Nor would Indiana procedural rules offer Richard any refuge even if they applied. Indiana Rule of Trial Procedure 23.1 echoes the requirements of the federal rule, providing that a derivative complaint “shall allege that the plaintiff was a shareholder or member or holder of an interest, legal or equitable, in such shares or membership at the time of the transaction ․ or that his share or membership thereafter devolved on him by operation of law.” Neither the federal nor the state rule contemplates an action by a non-member director with no legal or beneficial interest in the corporation.
2. Policy Concerns
Lacking a legal basis for his theory of derivative standing, Richard invokes public policy concerns. He argues that a rule barring directors from pursuing derivative claims on behalf of memberless nonprofit corporations would “allow for a wrong without a remedy.” He adds that the “logical extension of defendants' argument would leave the [Corporation] with no recourse for a director's fraud or even embezzlement.”
The argument overlooks a number of other remedies that are less susceptible to private misuse. The Nonprofit Corporation Act authorizes a variety of mechanisms (including two that Richard himself invokes in support of his individual claims) to address such issues as deadlock or director misconduct. For example, the Act authorizes suit by a director or by the attorney general to enjoin corporate acts where third parties have not acquired relevant rights. Ind. Code § 23-17-4-4(b). The Act also authorizes suit by the corporation itself or by ten percent of members of a voting class to remove a director who engages in specified misconduct, such as fraud or gross abuse of discretion. § 23-17-12-13. The Act provides for administrative dissolution if the secretary of state receives credible evidence that the corporation is engaging in illegal or ultra vires acts. § 23-17-23-1(5). It also provides for judicial dissolution in an action brought by the attorney general if the corporation abuses its authority, § 23-17-24-1(a)(1)(B), or in an action brought by a director or a small consortium of members if the directors are deadlocked or engaged in illegal, oppressive, or fraudulent conduct, § 23-17-24-1(a)(2)(A)–(B). And the Act empowers the attorney general to request a variety of remedies in addition to dissolution, including injunctive relief and the appointment or removal of trustees, officers, or directors. § 23-17-24-1.5(b). These provisions are only illustrative; the Act authorizes additional remedies. The point is simply that the absence of a non-member director's derivative action would not leave memberless nonprofit corporations (like the Corporation here) without legal protection from wrongdoing by directors or others.

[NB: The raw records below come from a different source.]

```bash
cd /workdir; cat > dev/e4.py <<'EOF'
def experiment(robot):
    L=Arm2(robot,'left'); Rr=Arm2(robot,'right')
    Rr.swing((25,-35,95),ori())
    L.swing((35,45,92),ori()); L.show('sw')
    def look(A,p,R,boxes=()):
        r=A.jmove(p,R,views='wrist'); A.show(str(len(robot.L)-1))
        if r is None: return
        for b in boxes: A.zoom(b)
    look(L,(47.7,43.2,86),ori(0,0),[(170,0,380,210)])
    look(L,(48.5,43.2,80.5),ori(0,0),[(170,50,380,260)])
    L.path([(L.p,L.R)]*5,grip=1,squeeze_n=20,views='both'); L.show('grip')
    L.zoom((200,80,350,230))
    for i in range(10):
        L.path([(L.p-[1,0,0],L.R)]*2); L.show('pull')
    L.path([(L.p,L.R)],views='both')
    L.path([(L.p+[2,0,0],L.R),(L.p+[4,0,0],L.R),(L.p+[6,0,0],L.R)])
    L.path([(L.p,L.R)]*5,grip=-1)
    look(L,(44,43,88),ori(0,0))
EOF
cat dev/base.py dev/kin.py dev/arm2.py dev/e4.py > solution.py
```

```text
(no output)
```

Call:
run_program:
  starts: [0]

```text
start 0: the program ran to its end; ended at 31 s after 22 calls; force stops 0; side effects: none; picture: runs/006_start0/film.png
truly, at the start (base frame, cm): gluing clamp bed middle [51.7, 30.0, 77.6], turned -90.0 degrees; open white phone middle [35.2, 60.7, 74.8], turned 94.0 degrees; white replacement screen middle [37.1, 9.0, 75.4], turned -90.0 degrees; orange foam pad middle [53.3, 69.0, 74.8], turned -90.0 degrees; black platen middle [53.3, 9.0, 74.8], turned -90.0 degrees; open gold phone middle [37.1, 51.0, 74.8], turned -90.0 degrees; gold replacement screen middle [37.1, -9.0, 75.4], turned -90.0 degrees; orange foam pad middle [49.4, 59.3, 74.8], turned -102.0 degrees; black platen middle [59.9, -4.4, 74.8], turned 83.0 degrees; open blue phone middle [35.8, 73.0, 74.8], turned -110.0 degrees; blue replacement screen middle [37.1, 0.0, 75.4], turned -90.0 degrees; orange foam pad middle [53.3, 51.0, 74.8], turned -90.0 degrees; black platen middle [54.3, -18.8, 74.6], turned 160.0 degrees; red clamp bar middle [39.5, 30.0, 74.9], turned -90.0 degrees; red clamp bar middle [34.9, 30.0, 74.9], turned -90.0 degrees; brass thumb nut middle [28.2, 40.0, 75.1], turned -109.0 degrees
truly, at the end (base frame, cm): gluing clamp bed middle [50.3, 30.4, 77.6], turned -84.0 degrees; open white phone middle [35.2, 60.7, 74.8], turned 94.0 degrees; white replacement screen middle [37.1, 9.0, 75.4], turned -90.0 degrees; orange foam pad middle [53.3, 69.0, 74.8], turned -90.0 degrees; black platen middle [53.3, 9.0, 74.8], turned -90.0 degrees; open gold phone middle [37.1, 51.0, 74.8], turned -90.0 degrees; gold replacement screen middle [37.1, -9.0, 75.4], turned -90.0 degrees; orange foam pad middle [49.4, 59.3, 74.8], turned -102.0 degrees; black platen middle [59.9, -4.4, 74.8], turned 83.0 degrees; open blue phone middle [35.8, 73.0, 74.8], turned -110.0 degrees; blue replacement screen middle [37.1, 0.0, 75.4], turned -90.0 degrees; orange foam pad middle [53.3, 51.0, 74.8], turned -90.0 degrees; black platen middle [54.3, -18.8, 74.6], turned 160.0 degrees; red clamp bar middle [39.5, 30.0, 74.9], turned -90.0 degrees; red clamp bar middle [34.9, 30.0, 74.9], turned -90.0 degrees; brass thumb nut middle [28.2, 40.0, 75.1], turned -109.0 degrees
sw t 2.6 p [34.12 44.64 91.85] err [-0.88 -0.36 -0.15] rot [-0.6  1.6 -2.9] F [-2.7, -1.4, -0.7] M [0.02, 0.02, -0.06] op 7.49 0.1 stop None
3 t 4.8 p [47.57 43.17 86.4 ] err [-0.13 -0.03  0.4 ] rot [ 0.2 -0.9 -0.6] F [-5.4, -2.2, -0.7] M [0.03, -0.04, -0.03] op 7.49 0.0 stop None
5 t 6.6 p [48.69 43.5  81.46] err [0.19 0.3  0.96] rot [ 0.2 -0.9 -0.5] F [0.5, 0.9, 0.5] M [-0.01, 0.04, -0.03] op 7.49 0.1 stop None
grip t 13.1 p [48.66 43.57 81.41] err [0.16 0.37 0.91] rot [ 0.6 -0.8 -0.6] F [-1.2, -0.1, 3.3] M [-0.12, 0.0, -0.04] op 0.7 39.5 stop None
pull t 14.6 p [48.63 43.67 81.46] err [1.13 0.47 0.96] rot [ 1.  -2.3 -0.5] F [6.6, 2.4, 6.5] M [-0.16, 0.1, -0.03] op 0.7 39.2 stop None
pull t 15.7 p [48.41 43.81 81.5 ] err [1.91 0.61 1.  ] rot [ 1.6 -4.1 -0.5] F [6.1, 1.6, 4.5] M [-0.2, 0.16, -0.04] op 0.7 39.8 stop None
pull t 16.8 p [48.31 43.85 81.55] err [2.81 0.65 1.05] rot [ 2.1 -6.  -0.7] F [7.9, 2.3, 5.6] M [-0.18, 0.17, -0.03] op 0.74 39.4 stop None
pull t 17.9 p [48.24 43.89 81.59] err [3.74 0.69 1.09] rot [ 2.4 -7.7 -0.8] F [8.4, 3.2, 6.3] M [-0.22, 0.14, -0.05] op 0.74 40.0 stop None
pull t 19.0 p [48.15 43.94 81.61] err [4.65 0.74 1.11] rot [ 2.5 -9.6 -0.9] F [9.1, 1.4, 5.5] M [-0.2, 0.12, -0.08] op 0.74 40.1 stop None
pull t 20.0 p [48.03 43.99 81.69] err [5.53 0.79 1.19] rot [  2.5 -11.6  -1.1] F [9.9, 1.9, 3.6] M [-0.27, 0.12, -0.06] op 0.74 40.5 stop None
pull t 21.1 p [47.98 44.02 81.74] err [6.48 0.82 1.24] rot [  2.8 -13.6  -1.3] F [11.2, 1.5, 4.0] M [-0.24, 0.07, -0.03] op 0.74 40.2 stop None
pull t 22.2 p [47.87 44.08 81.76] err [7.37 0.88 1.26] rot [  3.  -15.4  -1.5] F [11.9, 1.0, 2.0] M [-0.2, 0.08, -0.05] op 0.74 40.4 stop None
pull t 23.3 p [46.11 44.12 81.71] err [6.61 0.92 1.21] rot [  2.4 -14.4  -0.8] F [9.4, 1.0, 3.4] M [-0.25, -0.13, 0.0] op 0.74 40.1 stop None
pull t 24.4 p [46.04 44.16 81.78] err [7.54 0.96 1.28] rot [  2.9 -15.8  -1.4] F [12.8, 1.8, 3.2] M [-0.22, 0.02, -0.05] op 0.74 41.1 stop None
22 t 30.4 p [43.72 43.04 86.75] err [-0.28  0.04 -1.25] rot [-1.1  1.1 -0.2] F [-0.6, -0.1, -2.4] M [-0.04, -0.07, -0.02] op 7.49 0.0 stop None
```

Even if the exclusion of a derivative remedy for memberless nonprofit corporations could result in some unchecked corporate mischief, it is no answer that the law guarantees a remedy for every wrong. The law has many doctrines and exceptions that limit the power of courts to redress even substantial harms. For example, immunity doctrines shield certain classes of government defendants from liability for misconduct. Judges, prosecutors, and officials who fill quasi-judicial and quasi-prosecutorial roles are entitled to absolute immunity from damages stemming from many of their official acts, no matter how erroneous or harmful. Brunson v. Murray, 843 F.3d 698, 710 (7th Cir. 2016). Other government officials who do not enjoy absolute immunity are nonetheless shielded by qualified immunity, a robust doctrine that “protects government officials ‘from liability for civil damages insofar as their conduct does not violate clearly established statutory or constitutional rights of which a reasonable person would have known.’ ” Pearson v. Callahan, 555 U.S. 223, 231 (2009), quoting Harlow v. Fitzgerald, 457 U.S. 800, 818 (1982). More broadly, doctrines of sovereign immunity bar or limit relief for many torts or breaches of contract by governments. Compare, e.g., FDIC v. Meyer, 510 U.S. 471, 475 (1994) (“Absent a waiver, sovereign immunity shields the Federal Government and its agencies from suit.”), with Hess v. Port Authority Trans-Hudson Corp., 513 U.S. 30, 39 (1994) (“The Eleventh Amendment largely shields States from suit in federal court without their consent ․ .”), and Alden v. Maine, 527 U.S. 706, 713 (1999) (“[T]he States' immunity from suit is a fundamental aspect of the sovereignty which the States enjoyed before the ratification of the Constitution, and which they retain today ․ .”). Some statutes provide heightened standards of liability for certain classes of defendants (such as Good Samaritan volunteers) who act in ways that society values, even if harm results in a particular case. E.g., Ind. Code § 34-30-12-1 (person who gratuitously renders emergency care at scene of accident is generally immune from liability for injuries unless person's acts or omissions involved gross negligence or willful or wanton misconduct); § 34-30-12-2 (same for person who has completed a CPR training course and who attempts to gratuitously administer CPR to a victim of a medical emergency).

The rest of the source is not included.